After Danza won the Grade 1 $1-million Arkansas Derby at odds of 41-to-1 on April 12, my friend turned to me and complained, “the longshots always win this damn race.”

For the most part, the Arkansas Derby has been won by shorter-odds horses who have gone on to illustrious racing careers — horses like Smarty Jones, Afleet Alex, Curlin and Lawyer Ron. But it’s also true that in past years there have been some big longshots.

Archarcharch won in 2011 at odds of 25-to-1. The year before that, Line of David won at 17-to-1. In 2003, Sir Cherokee shocked everyone by winning the race at odds of 55-to-1.

The biggest longshot to ever win the Arkansas Derby was in 1993. That year, not many of the more than 70,000 in attendance at Oaklawn Park had a bet on Rockamundo. Despite a promising 2-year-old season, the horse had only won a single race in nine starts coming in to the Arkansas Derby, and it was an allowance race in Omaha, Neb. Including the Arkansas Derby, he had been piloted by four different jockeys in his last four races. Rockamundo had been beaten so soundly in his last two races that his trainer, Ben Glass, didn’t want to enter him in the Arkansas Derby at all. He said the horse would need to have a good workout in order for him to consider it. Otherwise, “Plan B” was that he’d enter Rockamundo in an allowance race.

Rockamundo worked very well. He gave his trainer a bullet workout, and Glass relented and let Rockamundo’s owners, Nebraska natives Gary and Mary West, enter the horse in the Arkansas Derby.

What changed? Rockamundo’s jockey in the Remington Derby, Mark Guidry, had unlocked the riddle.

He was holding his breath.

Guidry told Glass that during the Remington Derby he could feel the horse stop running, so he reached down and poked the horse in the belly. He heard a gasp. It was a dead giveaway.

Glass decided during that decisive morning workout to test Guidry’s theory. He told Calvin Borel, the 26-year-old jockey assigned to ride Rockamundo in the Arkansas Derby, to give him a poke in the belly during the workout to make him exhale. Borel did as instructed and the horse responded with a five-furlong workout in 1:00 3/5, the best time of any horse that morning. Glass’s confidence ticked up.

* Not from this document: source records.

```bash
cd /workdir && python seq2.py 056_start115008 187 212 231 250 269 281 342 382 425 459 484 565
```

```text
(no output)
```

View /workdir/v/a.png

It isn’t uncommon to hear stories of horses holding their breath during races. They say that Secretariat was holding his breath during his loss in the Wood Memorial Stakes.

Whatever the reason, Rockamundo was ready for the Arkansas Derby. He rated off the leaders and then took his first opportunity in the stretch to run through a hole on the rail. At the time, the young Calvin Borel claimed that Rockamundo took the hole “without any urging from me.” After decades of watching Cavlin “Bo-Rail,” we now know better. Whatever urged him, though, he went for it and triumphed by 1 ½ lengths while completing the 1 ⅛-mile race in a time of 1:48.17. It was the second-fastest Arkansas Derby in history and the single fastest prep for the Kentucky Derby of any horse that year.

When Rockamundo crossed the finish line in first, his odds on the tote board read 99-to-1. But that’s just because there wasn’t enough room to display his real odds: 108-to-1. Some simulcast locations had him at 200-to-1 or higher. He was the longest shot to ever win the Arkansas Derby.

He would enter the Kentucky Derby and Preakness Stakes, but never hit the board in seven subsequent races. He raced through his 4-year-old season and lived to the ripe old age of 23. He was buried right next to his paddock-mate, another horse that made his name as a longshot, 1992 Kentucky Derby upset winner Lil E. Tee. 

Rockamundo would end his career with only two lifetime victories — a Nebraska allowance race and the 1993 Arkansas Derby — but he earned his spot in horse racing history.